A recent study led by scientists at NASA’s Jet Propulsion Laboratory in Southern California identified whether vegetated areas like forests and savannas around the world were carbon sources or sinks every year from 2000 to 2019. The research found that over the course of those two decades, living woody plants were responsible for more than 80% of the sources and sinks on land, with soil, leaf litter, and decaying organic matter making up the rest. But they also saw that vegetation retained a far smaller fraction of the carbon than the scientists originally thought.

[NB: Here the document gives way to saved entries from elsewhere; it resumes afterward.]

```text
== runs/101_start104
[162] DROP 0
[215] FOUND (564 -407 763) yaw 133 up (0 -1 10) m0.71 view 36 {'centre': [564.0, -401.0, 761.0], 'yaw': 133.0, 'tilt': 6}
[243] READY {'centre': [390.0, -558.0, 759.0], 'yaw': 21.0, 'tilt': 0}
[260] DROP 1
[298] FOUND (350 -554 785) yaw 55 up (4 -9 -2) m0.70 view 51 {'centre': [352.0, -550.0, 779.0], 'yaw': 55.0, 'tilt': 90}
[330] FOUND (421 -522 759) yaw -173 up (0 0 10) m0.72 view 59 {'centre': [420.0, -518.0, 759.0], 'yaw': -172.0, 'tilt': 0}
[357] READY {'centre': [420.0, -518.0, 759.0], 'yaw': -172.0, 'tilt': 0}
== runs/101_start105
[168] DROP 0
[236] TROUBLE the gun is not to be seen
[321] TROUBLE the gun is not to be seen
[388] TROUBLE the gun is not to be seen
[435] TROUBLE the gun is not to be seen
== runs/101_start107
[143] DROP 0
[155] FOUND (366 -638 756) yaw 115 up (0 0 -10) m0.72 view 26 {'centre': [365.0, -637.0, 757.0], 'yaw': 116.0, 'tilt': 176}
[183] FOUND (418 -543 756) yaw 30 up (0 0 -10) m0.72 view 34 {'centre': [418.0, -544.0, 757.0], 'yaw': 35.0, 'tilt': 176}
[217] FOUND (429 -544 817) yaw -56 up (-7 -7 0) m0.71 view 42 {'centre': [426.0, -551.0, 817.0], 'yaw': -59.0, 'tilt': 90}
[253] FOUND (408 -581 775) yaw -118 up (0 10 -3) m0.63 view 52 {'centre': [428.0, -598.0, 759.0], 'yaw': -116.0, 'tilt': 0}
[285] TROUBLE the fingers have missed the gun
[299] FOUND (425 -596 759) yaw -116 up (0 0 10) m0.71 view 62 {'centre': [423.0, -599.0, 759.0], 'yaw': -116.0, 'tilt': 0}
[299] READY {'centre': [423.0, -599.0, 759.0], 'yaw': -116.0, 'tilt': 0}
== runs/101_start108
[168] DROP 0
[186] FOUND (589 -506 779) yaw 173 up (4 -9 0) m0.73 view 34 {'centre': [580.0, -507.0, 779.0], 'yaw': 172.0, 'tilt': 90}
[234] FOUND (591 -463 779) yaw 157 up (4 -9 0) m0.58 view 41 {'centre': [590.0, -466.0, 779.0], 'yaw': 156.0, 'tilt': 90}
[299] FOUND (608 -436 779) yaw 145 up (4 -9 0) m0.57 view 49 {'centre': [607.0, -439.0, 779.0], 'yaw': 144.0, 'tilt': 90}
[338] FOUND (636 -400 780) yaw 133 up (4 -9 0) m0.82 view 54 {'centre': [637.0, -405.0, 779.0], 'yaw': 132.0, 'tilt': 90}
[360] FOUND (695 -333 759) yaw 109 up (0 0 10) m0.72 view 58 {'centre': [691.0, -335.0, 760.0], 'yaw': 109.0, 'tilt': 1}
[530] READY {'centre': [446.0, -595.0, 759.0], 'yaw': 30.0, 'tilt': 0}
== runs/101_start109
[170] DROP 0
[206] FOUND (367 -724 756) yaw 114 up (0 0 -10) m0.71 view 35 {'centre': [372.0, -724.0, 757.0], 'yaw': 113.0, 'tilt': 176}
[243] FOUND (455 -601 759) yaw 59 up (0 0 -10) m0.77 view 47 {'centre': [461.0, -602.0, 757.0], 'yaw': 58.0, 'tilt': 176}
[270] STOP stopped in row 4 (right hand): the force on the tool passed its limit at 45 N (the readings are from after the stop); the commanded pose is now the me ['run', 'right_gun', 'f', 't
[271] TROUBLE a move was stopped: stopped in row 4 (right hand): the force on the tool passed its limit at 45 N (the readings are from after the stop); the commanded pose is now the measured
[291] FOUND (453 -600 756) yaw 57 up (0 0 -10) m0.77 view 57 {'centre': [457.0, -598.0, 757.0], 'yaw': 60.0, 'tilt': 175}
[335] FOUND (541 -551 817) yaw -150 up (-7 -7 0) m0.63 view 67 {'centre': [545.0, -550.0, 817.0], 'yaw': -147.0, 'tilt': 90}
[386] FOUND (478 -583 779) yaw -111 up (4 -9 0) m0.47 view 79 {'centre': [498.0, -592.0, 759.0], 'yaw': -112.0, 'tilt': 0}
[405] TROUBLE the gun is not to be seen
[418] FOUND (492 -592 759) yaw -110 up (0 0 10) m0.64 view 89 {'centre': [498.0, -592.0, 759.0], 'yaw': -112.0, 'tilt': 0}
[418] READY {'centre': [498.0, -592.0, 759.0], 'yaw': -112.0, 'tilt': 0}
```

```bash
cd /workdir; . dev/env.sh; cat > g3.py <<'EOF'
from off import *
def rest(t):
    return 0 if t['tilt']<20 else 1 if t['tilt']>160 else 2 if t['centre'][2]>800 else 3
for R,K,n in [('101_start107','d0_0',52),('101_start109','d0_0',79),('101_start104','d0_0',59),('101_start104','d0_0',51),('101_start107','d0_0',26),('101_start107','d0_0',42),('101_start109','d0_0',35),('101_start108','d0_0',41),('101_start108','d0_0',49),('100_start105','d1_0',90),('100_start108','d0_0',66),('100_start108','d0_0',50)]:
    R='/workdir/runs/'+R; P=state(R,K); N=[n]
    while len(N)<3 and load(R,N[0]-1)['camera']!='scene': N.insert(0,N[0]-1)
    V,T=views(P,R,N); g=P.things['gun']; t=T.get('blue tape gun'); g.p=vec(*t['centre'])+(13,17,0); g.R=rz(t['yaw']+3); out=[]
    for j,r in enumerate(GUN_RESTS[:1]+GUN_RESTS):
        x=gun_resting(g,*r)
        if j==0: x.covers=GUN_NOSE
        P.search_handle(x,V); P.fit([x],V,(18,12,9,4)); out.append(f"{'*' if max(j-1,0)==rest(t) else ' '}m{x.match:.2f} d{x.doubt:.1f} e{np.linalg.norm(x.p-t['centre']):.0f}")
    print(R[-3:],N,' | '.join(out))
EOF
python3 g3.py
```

In addition, the researchers found that the total amount of carbon emitted and absorbed in the tropics was four times larger than in temperate regions and boreal areas (the northernmost forests) combined, but that the ability of tropical forests to absorb massive amounts of carbon has waned in recent years. The decline in this ability is because of large-scale deforestation, habitat degradation, and climate change effects, like more frequent droughts and fires. In fact, the study, published in Science Advances, showed that 90% of the carbon that forests around the world absorb from the atmosphere is offset by the amount of carbon released by such disturbances as deforestation and droughts.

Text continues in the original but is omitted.